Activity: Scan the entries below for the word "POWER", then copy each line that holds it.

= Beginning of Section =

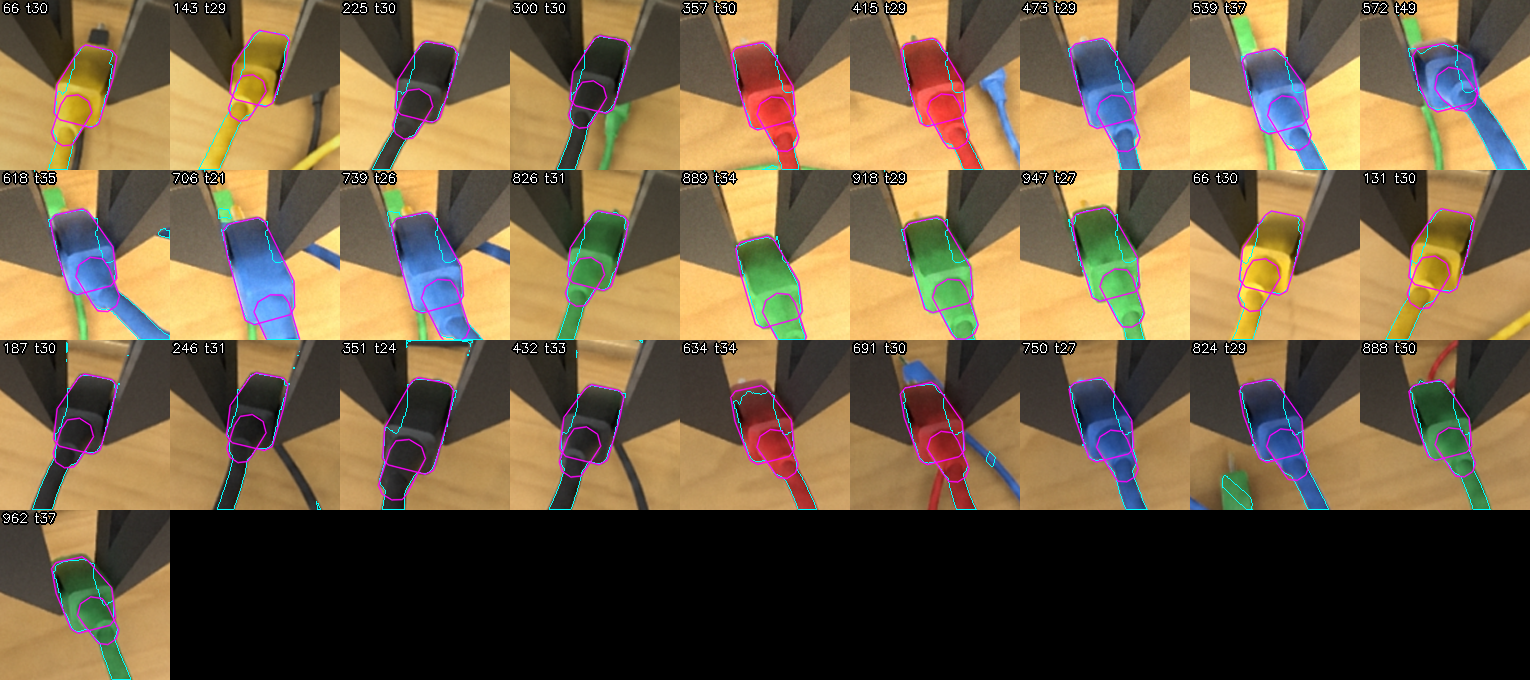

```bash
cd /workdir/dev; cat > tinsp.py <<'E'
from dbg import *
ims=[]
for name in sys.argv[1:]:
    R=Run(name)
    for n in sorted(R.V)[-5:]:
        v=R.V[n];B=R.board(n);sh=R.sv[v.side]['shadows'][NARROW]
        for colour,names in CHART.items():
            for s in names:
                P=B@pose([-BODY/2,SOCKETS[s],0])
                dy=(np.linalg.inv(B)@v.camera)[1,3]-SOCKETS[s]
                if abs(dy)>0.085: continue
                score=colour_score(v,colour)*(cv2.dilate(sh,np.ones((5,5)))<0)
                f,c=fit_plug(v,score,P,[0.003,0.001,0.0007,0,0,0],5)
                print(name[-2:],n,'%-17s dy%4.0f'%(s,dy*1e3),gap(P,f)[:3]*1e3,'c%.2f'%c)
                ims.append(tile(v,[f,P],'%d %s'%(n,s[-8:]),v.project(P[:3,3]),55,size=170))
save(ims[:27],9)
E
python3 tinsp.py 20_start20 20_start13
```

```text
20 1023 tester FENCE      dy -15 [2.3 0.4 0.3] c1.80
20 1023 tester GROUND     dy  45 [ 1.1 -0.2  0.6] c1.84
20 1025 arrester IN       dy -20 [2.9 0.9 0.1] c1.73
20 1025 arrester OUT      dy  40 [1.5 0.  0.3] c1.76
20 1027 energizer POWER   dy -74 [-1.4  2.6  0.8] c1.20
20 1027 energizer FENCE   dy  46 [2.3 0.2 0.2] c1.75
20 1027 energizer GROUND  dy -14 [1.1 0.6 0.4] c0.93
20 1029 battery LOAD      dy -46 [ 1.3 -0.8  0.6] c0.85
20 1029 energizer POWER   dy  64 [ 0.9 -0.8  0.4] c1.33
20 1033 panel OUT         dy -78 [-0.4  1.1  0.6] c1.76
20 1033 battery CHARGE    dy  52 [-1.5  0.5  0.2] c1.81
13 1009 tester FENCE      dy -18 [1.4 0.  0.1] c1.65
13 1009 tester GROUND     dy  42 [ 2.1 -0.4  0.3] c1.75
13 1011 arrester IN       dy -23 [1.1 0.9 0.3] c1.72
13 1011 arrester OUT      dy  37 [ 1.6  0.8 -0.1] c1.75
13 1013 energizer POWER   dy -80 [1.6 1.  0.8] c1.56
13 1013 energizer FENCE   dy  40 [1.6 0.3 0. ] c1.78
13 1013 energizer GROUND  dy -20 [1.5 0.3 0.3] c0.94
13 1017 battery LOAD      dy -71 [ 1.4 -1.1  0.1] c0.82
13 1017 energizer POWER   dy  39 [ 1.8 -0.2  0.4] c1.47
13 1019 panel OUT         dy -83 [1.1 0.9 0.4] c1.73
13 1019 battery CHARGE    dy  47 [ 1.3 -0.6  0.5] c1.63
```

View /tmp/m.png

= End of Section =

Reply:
20 1027 energizer POWER   dy -74 [-1.4  2.6  0.8] c1.20
20 1029 energizer POWER   dy  64 [ 0.9 -0.8  0.4] c1.33
13 1013 energizer POWER   dy -80 [1.6 1.  0.8] c1.56
13 1017 energizer POWER   dy  39 [ 1.8 -0.2  0.4] c1.47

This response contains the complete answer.